Third day of the new quarter. Morning with ten Comp Twos, and evening with eighteen Comp Ones. Lots of new faces in the Comp Twos, and totally new faces in the Comp Ones. Some of my CAD crew are here this morning: Andrew, Steven, and Dakota. Ryan is back for another try at this course. So is Rick. Corina rear left and Susan rear right. Jayson right in front on the right, and Isela front left. Joseph next to Susan. Four Comp courses all together in a row. Tuesday night, Wednesday night, Thursday morning and Thursday night.
Lots of women in this evening’s Comp One, just over a majority. Lots of interested people, interested and curious. They walk into this room to meet some strange person who is going to be reading their essays, and telling them how to improve the quality of their creations.

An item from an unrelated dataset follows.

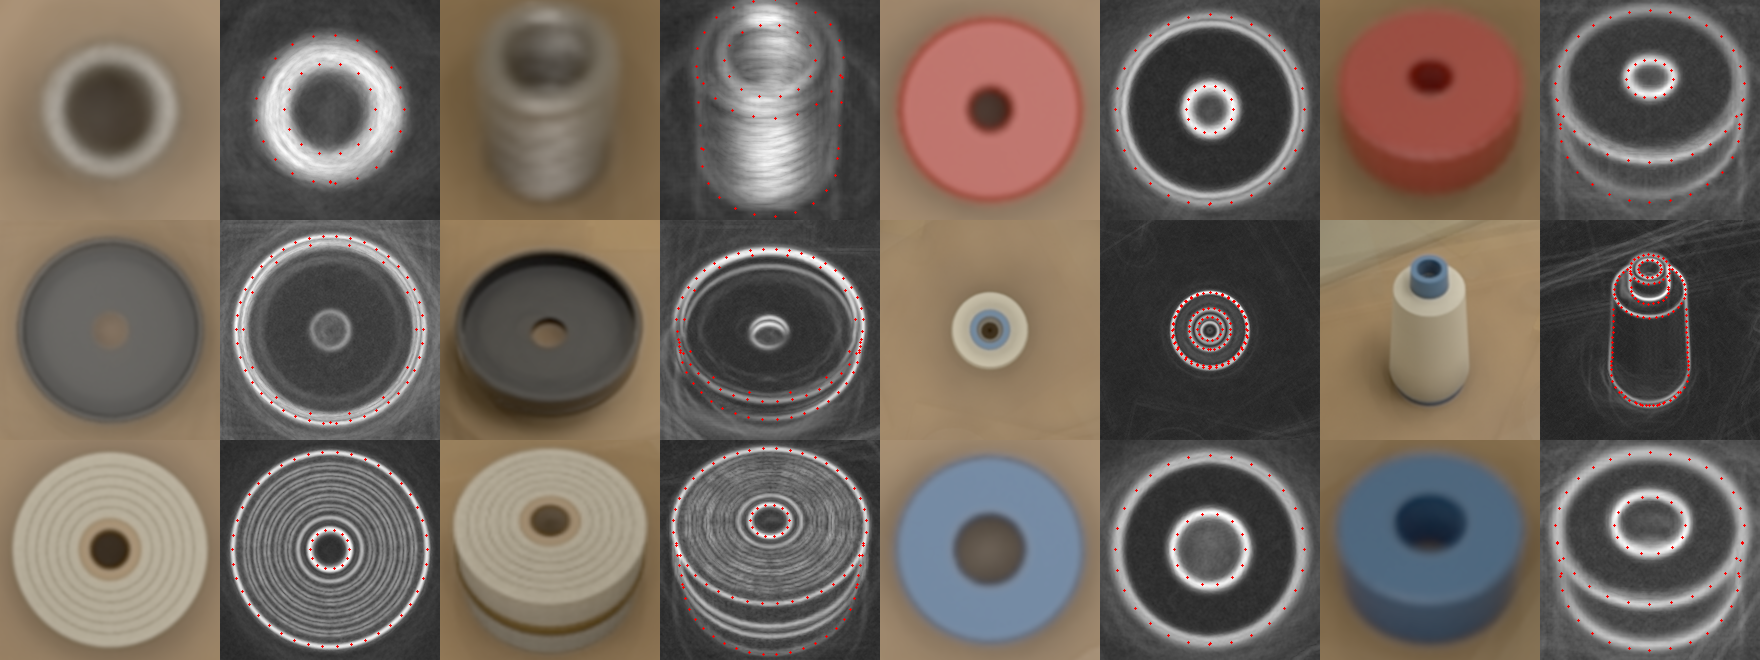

Each time I teach a course over again, it evolves a little bit more into a sequence of activities and discussions which can stimulate the learning curve of the participants a little more efficiently. With a little bit of flexibility, and a little bit of Luck, and some critical discernment, and creative spontaneity, a well-tried framework can be adapted to a clearly defined population, all of us in this room.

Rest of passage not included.